И Таня, выходя из ординаторской вместе с Залесским, улыбалась сквозь слёзы.
19
На высоком больничном крыльце, забранном черной решеткой перил, Залесский придержал дверь — и Татьяна вышла в сопливый, промозглый, но бесконечно любимый март. Новицкого не было — как не было всего остального, горячащего воображение: ни бугаёв-санитаров, ни соответствующей машины, ни насилия, завернутого в душную вуаль заботы. «Трусло» выступил в своем репертуаре хренового музыканта, которому плевать на музыку, лишь бы числиться в оркестре: «позабыл» о нездоровье пациентки, предпочтя сохранить врачебную репутацию. Но надолго ли?
— Куда поедем? — поинтересовался Залесский, усевшись за руль. Об инциденте в ординаторской он тактично молчал, понимая — Таня всё объяснит, нужно лишь дать ей время. А она сидела очень прямо, вскинув голову — будто взведя курок. Черты лица заострились, рот сжался в упрямую подковку, в серых глазах сталью поблескивала злость.
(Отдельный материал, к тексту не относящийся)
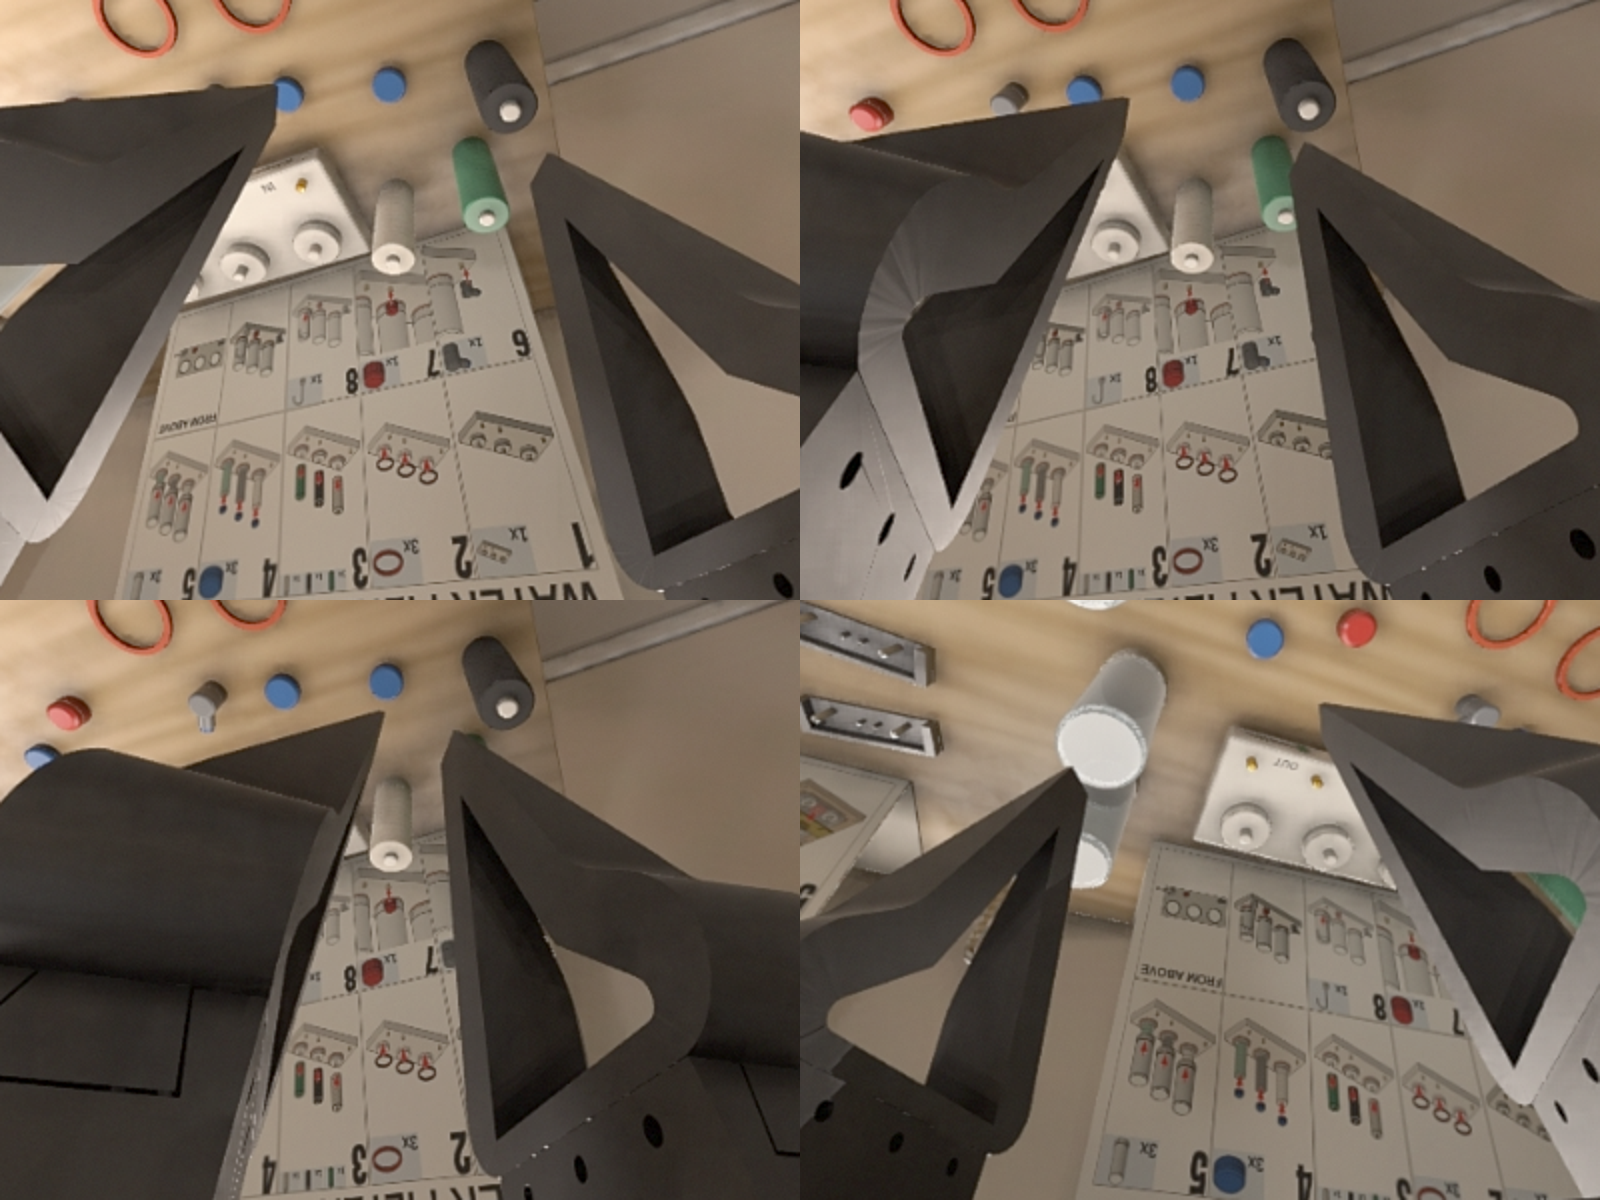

И только припухшие веки и покрасневшие крылья носа напоминали о том, что еще несколько минут назад она плакала, навсегда отдав мальчишку. И будто выплакала последнее — а теперь молча смотрела перед собой, принимая решение.
— Я хочу выловить Макса, — наконец, сказала она. — Пусть ответит за всё.
Справедливость. Залесский знал, каково это: желать справедливости всеми фибрами души, пламенеть изнутри, загоняя врага, будто волка к флажкам. А после видеть, как его настигает наказание — и становиться сильнее, и будто на ступеньку выше. Достойный финал охоты на человекозверя, меченного духовной проказой — которая, в отличие от физической болезни, делает его опаснее, хитрее, изворотливее.
— Согласен, — он повернул ключ зажигания. — Показывай дорогу.
Жаль, она не знала, по какому адресу в последнее время жил бывший муж. И они направились в ее офис — хотя Татьяна говорила, что в так некстати выпавшую субботу там вряд ли кого-то можно застать. Но Залесский надеялся найти хоть какую-то зацепку. Что ж, сыскарский нюх не подвел его: в узком окне, заглубленном в нишу цокольного этажа, горел свет.
Бросившись вперед, как взявшая след гончая, Татьяна взлетела на крыльцо и распахнула темно-коричневую дверь — Залесский еле успел догнать, так что в офис они ввалились вместе. Прошли через квадратную комнату, уставленную столами с мертвыми мониторами, к деревянной двери в углу. Та была открыта, за ней чавкал и жужжал принтер. И два человека стояли возле него. Сухощавый востроносый мужчина с редкой рыжеватой паклей на месте волос — явно злящийся, с тревогой перебирающий отпечатанные листы. И грузная женщина лет пятидесяти, со старомодным перманентом, в бесформенном платье и криво повязанной шейной косынке — перепуганная, с бегающим, тоскливым взглядом.